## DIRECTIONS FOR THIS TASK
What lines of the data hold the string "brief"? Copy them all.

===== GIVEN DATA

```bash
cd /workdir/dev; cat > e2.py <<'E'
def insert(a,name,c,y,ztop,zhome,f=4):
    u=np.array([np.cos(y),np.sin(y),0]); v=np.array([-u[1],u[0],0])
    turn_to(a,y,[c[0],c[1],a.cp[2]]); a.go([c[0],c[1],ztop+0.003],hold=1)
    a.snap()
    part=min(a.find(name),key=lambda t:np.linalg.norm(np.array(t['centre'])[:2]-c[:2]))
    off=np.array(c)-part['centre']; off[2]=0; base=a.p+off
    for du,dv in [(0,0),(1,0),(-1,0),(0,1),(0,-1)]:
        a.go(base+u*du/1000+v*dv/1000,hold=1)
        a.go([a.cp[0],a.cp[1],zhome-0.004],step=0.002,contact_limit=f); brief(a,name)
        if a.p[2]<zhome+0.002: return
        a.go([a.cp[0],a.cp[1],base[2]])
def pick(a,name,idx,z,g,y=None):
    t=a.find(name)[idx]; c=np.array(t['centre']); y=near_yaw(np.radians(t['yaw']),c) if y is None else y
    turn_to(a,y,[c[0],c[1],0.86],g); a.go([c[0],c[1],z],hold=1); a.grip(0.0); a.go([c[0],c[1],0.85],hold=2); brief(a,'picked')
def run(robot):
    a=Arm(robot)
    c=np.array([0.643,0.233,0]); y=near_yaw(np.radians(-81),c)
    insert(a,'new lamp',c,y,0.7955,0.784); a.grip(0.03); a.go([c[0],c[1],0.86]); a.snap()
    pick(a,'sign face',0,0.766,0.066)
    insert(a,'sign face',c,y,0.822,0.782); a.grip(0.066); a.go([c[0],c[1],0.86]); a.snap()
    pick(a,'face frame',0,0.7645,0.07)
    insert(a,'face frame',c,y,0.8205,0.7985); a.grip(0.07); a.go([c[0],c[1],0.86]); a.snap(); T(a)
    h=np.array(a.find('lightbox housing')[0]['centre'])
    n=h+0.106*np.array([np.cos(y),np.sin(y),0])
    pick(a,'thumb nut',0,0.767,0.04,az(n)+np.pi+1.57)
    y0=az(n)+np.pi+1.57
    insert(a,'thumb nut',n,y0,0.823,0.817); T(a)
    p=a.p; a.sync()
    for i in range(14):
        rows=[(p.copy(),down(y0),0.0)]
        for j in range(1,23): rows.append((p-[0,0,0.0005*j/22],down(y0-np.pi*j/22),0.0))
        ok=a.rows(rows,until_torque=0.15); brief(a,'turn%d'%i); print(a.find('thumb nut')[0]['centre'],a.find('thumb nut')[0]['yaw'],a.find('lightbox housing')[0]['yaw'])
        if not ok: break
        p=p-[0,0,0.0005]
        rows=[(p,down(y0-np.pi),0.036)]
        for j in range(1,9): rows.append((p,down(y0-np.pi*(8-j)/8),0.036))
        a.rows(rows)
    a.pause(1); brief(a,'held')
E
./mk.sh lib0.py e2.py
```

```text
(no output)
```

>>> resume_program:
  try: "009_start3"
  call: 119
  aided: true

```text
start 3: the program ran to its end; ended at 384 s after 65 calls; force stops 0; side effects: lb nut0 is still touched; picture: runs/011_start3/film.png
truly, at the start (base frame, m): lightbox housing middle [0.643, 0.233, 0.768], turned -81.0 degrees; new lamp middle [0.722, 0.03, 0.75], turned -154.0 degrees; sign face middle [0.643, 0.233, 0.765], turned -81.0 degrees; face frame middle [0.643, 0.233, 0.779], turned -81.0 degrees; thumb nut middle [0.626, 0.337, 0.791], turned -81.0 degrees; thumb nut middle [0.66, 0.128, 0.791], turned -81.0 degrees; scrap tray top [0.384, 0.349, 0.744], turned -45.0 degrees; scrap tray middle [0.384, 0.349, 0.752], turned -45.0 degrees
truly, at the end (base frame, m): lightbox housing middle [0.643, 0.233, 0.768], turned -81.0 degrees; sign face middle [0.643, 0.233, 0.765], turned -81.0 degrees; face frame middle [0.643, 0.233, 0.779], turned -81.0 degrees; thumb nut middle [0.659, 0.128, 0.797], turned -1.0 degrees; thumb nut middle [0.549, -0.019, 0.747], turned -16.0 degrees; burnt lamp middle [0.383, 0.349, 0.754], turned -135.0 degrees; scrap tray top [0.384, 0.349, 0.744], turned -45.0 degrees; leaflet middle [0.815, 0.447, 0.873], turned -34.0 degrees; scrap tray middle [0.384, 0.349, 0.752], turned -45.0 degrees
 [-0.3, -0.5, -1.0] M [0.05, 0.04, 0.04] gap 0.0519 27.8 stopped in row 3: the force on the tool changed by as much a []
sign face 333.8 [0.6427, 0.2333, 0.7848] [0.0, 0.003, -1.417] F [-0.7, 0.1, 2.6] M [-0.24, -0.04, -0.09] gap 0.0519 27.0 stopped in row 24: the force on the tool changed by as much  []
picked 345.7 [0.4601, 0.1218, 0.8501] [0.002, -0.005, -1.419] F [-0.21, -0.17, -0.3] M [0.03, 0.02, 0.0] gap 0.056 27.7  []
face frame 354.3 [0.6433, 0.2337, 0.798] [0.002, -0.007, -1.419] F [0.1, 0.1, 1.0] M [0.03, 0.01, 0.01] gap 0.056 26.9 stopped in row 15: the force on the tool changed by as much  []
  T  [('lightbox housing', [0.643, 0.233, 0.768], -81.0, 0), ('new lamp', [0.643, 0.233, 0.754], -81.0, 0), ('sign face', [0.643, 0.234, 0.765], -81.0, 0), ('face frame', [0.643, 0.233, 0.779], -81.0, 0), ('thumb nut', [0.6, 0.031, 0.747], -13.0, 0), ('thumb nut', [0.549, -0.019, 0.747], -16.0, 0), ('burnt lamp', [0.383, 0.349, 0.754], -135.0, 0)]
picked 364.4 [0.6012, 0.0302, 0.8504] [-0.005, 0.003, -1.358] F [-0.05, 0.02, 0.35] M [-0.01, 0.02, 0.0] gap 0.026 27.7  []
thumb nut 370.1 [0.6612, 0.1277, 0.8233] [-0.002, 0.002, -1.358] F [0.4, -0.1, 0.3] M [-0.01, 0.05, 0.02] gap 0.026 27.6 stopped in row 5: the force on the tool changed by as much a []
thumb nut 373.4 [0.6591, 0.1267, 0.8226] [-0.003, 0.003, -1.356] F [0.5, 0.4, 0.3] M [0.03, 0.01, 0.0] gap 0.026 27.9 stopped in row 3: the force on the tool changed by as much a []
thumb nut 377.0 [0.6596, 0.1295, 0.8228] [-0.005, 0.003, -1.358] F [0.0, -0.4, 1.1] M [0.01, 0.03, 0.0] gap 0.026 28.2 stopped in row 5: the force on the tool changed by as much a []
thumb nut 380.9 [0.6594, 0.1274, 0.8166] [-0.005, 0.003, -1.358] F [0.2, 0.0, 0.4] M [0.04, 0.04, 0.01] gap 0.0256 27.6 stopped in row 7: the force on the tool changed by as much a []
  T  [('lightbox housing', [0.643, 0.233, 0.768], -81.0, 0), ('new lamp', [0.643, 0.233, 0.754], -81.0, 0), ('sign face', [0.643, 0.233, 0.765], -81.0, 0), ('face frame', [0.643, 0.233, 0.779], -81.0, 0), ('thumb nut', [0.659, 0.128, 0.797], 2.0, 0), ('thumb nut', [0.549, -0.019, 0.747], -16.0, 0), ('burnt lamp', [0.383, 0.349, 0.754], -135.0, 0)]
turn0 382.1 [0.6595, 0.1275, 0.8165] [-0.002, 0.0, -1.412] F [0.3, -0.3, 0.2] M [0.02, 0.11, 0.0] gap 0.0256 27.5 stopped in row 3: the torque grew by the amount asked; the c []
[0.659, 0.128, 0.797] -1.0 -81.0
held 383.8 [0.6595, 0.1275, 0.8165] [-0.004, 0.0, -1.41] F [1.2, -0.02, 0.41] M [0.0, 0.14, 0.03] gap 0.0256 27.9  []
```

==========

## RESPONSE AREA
        a.go([a.cp[0],a.cp[1],zhome-0.004],step=0.002,contact_limit=f); brief(a,name)
    turn_to(a,y,[c[0],c[1],0.86],g); a.go([c[0],c[1],z],hold=1); a.grip(0.0); a.go([c[0],c[1],0.85],hold=2); brief(a,'picked')
        ok=a.rows(rows,until_torque=0.15); brief(a,'turn%d'%i); print(a.find('thumb nut')[0]['centre'],a.find('thumb nut')[0]['yaw'],a.find('lightbox housing')[0]['yaw'])
    a.pause(1); brief(a,'held')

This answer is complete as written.